第2に、「子育てするなら山形県」を推進するため、低出生体重児の成長発達や健康管理に配慮した母子健康手帳の副読本である「リトルベビーハンドブック」を作成し、妊娠・出産・子育てに対する不安感の解消に努めてまいります。また、乳幼児を抱える方が県庁にお越しの際に、安心して授乳やおむつ替えができるよう、県庁1階ロビーに県産木材を使用した授乳室を設置いたします。
第3に、地域経済の基盤となる人づくりやDXを推進するため、東北公益文科大学が行うベンチャー育成の取組みへの支援や、GIGAスクール構想に基づき、県立高校のインターネット接続環境の整備を図ってまいります。
第4に、新型コロナウイルス感染症対策を推進するため、県立学校や庁舎等における空調設備等の整備、トイレの洋式化、手洗い場の自動水栓化のほか、県立病院における必要な医療機器等の整備を引き続き進めてまいります。
第5に、長引く物価高騰への適時・適切な対応が急務であることから、燃油価格等の高騰を踏まえた低所得世帯における冬季の灯油購入費等の臨時的な上乗せ支援や、迷惑電話防止機能付き固定電話機への買換え促進キャンペーンの展開、農業者等に対する物価高騰等への支援を行ってまいります。

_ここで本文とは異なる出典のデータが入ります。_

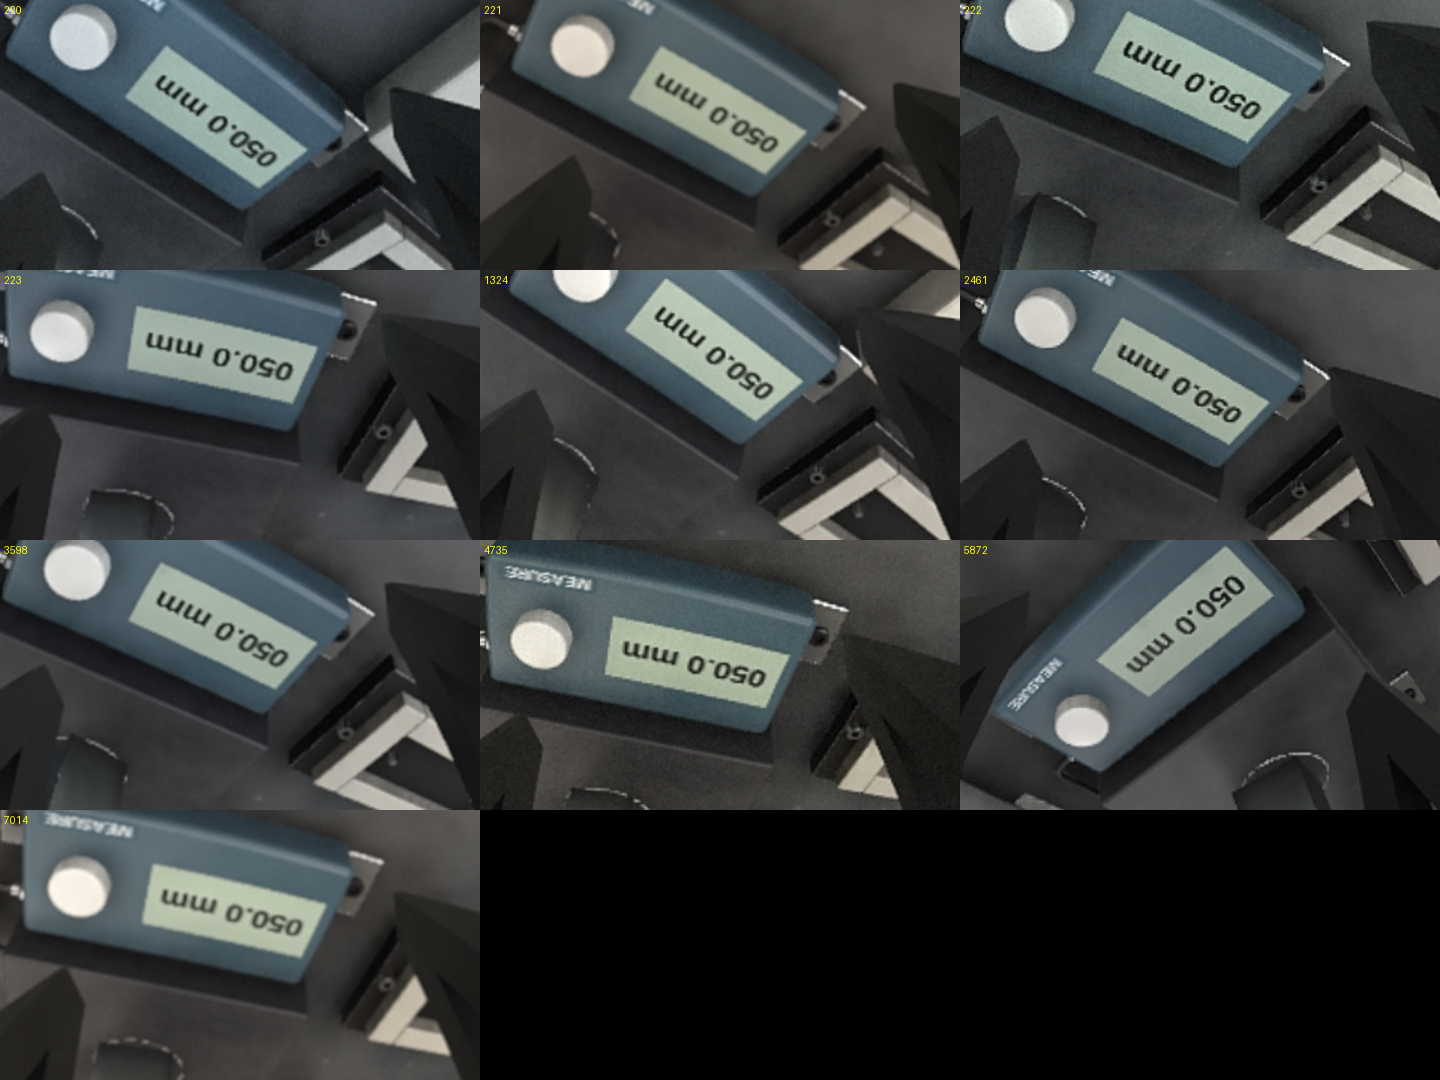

また、産業・観光の持続的な発展に向けて、中小企業者や観光事業者が取り組むDX推進等への追加支援を行うとともに、私自らが米国やタイに赴いてトップセールスを行い、県産日本酒等の販路拡大やインバウンド誘客の拡大を働きかけてまいります。
第6に、社会資本整備の着実な推進を図るため、土木・農林関係の公共事業のうち、当初予算を上回る国庫の内示を受けた事業について、事業費を増額いたします。
この結果、今回の一般会計補正予算案の総額は、110億8,300万円となり、今年度の累計予算額は、6,974億1,600万円となります。
旅館業法施行条例の一部を改正する条例の制定につきましては、旅館業の譲渡及び譲受けの承認を受けようとする者から手数料を徴収するためのもの、東北農林専門職大学条例の設定につきましては、令和6年4月に開学する東北農林専門職大学を設置するためのものであります。
山形県教育委員会委員の任命につきましては、委員の任期満了に伴い、提案の者を適任と認め、御同意をお願いするものであります。
以上が、今回提案いたしました議案の概要でありますが、内容の詳細につきましては、議事の進行に従いまして、関係部課長より御説明申し上げますので、よろしく御審議のうえ、御可決くださいますようお願いいたします。
なお、令和4年度一般会計及び公債管理特別会計など10特別会計、並びに流域下水道事業会計など6公営企業会計の決算につきましては、監査委員の審査意見書を付し、今会期中に提出いたしますので、よろしく御審議のうえ、御認定くださいますようお願いいたします。